Do Blog Mulher Viva

Dedicado ao colega Ali Kamel

Há quem diga que racismo não existe no Brasil; que o país é tão misturado que apenas 6% da população é negra, ou seja, uma minoria absoluta – desconsiderando a noção histórico, político-étnica de afrodescendência. Tal conclusão felizmente não permaneceu impune e foi questionada de maneira brilhante e irônica pelo cartunista Arnaldo Branco, entre outros:

Racimso no Brasil
Além desta elaboração, outra teoria – a mais aceita pós Gilberto Freyre – é a de que vivemos um racismo velado, em especial quando comparado aos Estados Unidos. Enquanto mascaramos o preconceito com a imagem de um país feliz, harmônico e unido por samba, cerveja e futebol, lá a separação forçada de espaços físicos há até muito pouco tempo deixou os problemas bem mais evidentes e trouxe à tona a herança escravagista.

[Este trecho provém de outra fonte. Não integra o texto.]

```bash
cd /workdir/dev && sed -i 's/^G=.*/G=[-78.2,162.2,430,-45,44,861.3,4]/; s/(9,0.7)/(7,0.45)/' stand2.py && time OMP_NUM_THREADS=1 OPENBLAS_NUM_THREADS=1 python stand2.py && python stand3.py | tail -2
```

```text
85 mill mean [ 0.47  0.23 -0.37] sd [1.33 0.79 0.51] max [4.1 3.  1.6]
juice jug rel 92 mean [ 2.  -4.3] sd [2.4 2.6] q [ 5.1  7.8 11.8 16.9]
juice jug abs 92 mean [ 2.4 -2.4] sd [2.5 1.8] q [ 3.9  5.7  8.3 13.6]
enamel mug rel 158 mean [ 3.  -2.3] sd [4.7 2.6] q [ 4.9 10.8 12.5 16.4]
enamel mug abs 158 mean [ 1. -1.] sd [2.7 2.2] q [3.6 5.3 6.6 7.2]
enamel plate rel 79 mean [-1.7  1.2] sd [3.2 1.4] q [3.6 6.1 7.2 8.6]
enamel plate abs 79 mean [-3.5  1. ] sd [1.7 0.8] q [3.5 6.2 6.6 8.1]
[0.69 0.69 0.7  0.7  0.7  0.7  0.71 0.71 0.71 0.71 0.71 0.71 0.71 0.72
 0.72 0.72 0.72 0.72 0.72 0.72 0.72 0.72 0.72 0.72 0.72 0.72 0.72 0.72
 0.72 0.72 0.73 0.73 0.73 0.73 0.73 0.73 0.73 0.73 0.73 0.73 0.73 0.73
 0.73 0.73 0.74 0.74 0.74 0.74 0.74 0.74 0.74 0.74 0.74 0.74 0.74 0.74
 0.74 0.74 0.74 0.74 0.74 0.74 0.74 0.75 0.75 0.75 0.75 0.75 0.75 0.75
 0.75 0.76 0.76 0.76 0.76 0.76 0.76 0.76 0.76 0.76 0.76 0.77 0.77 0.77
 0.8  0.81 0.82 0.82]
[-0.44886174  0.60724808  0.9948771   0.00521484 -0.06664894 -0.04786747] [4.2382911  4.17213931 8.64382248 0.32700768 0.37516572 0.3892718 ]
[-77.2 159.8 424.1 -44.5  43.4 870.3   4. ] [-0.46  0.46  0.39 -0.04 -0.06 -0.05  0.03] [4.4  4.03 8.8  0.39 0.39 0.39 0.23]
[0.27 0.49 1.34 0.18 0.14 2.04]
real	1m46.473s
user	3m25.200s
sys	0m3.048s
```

Mas pelo menos dois episódios recentes discordam, em certa medida, das hipóteses acima e apontam que o racismo não só existe no Brasil, como ele é muitas vezes óbvio. O primeiro é o do deputado federal Jair Bolsonaro (PP-RJ), que ao participar do programa CQC, da Bandeirantes, falou absurdos para a apresentadora e cantora – negra – Preta Gil. Saudosista da ditadura militar, Bolsonaro já havia destilado seu preconceito também contra gays, o que infelizmente, na lei, não é uma violação equivalente ao crime de racismo.

O segundo exemplo é a nova propaganda da cerveja Devassa. Não satisfeita em ver retirado do ar seu comercial com Paris Hilton, a marca mais uma vez opta por divulgar uma imagem estereotipada e distorcida da mulher. Agora ela não é loira e “oferecida”, mas negra, “porque negra se reconhece pelo corpo”. Além de utilizar peitos e bunda para vender bebida, a propaganda faz uma distinção sexual que traz a mulher negra como um objeto. Um mero corpo a ser possuído.

Propaganda devassa
As mulheres negras são, sem dúvida, grandes prejudicadas deste nosso mundo contemporâneo supostamente desenvolvido. Se as brancas já sofrem no mercado de trabalho, recebendo menos para ocupar o mesmo cargo que homens, as negras são ainda mais desvalorizadas. Elas também estão entre as mais pobres, são mães cedo e têm menos oportunidades de virar a mesa. E quando chegam ao topo, como Preta Gil, ainda ouvem desaforos que desqualificam toda a sua hereditariedade por alguém que se sente “no direito” de “ser superior”.

Racismo não existe no Brasil? Faz-me rir.